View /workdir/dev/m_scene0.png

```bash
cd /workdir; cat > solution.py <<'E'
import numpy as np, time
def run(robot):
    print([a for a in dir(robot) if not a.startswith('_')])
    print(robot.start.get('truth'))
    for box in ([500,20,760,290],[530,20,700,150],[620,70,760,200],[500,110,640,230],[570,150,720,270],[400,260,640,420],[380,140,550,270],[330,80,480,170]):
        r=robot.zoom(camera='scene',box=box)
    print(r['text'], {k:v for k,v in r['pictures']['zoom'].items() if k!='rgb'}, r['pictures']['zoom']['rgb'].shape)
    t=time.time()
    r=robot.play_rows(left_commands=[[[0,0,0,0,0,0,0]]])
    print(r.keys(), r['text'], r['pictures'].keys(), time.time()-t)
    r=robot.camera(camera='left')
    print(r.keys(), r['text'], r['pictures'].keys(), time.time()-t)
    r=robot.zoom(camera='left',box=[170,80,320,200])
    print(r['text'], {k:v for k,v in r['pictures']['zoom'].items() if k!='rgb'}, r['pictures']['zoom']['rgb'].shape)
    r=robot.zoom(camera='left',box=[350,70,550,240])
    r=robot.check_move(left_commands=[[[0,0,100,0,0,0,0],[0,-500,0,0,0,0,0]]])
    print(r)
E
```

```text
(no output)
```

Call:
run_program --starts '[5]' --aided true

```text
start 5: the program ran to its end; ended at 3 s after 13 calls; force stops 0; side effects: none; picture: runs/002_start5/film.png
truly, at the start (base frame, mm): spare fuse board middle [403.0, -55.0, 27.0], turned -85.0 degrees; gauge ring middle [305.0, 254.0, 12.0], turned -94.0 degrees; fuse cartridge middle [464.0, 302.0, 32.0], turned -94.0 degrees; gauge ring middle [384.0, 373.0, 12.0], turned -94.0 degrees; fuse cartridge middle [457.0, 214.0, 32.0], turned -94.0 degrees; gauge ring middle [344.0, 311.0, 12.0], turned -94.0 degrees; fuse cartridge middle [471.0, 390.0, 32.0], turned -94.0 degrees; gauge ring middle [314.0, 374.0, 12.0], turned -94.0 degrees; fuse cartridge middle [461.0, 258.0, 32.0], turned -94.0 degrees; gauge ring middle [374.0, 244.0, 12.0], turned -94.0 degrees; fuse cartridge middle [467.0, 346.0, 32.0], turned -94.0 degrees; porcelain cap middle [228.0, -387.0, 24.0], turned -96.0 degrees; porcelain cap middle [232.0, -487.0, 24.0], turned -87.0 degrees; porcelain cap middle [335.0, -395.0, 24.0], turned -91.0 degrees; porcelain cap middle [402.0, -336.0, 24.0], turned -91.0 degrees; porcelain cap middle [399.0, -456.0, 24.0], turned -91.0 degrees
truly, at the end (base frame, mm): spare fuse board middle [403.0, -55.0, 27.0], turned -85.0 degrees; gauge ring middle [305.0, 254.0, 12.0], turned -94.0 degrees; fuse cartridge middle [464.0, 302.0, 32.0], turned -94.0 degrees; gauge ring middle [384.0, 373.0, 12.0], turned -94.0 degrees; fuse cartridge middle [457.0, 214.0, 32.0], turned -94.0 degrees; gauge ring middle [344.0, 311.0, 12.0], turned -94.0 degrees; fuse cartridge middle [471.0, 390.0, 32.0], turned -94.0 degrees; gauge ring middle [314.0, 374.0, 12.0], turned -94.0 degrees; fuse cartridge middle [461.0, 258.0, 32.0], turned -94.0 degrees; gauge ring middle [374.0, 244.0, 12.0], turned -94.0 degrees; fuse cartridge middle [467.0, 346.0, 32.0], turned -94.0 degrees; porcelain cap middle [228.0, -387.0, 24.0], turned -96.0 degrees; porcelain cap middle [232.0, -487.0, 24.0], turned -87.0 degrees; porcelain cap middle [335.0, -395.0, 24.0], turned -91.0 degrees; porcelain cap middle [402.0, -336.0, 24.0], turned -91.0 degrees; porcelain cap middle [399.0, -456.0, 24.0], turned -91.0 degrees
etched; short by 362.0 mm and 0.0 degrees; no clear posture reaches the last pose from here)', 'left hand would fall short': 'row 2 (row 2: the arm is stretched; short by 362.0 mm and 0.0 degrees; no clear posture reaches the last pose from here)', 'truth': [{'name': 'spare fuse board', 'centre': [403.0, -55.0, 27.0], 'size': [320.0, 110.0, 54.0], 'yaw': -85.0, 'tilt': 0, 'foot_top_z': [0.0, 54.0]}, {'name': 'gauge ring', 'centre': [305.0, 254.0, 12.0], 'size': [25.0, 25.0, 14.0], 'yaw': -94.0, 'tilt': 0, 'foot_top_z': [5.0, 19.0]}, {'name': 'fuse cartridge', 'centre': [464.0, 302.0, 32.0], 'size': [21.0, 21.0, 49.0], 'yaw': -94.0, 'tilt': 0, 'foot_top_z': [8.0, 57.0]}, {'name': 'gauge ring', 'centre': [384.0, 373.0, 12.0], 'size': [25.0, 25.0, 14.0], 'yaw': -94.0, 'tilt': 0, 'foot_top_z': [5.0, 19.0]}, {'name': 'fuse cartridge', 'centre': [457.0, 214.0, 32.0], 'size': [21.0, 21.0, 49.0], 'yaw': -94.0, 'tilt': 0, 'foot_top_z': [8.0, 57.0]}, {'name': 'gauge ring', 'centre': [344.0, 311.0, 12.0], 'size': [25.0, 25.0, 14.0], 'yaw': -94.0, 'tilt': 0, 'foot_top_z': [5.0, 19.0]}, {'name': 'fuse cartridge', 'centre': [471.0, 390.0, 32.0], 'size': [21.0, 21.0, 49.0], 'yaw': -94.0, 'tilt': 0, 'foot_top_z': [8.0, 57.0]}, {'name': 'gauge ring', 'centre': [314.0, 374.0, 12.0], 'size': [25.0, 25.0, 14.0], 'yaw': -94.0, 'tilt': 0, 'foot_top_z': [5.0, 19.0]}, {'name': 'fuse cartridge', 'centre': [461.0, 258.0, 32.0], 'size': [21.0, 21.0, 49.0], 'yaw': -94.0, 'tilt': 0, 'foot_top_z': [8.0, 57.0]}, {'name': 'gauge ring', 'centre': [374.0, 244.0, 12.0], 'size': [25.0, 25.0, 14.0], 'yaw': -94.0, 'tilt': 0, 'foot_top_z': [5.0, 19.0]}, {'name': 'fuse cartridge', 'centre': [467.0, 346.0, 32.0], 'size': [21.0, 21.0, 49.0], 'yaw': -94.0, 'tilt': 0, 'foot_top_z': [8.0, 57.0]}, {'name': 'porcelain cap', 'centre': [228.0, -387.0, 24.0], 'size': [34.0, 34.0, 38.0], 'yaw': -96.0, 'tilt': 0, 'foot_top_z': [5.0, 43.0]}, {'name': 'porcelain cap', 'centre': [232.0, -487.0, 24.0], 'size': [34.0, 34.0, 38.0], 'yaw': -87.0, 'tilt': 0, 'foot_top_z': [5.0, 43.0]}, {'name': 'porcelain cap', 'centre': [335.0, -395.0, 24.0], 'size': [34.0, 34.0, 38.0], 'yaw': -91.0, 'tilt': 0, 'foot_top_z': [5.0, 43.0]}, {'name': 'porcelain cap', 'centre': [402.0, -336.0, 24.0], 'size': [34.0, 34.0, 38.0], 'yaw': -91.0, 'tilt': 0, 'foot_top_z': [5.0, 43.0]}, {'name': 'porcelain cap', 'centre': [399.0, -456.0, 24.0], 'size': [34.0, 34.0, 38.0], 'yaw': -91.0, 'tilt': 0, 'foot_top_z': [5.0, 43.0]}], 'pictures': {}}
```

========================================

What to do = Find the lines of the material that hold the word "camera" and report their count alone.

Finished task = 4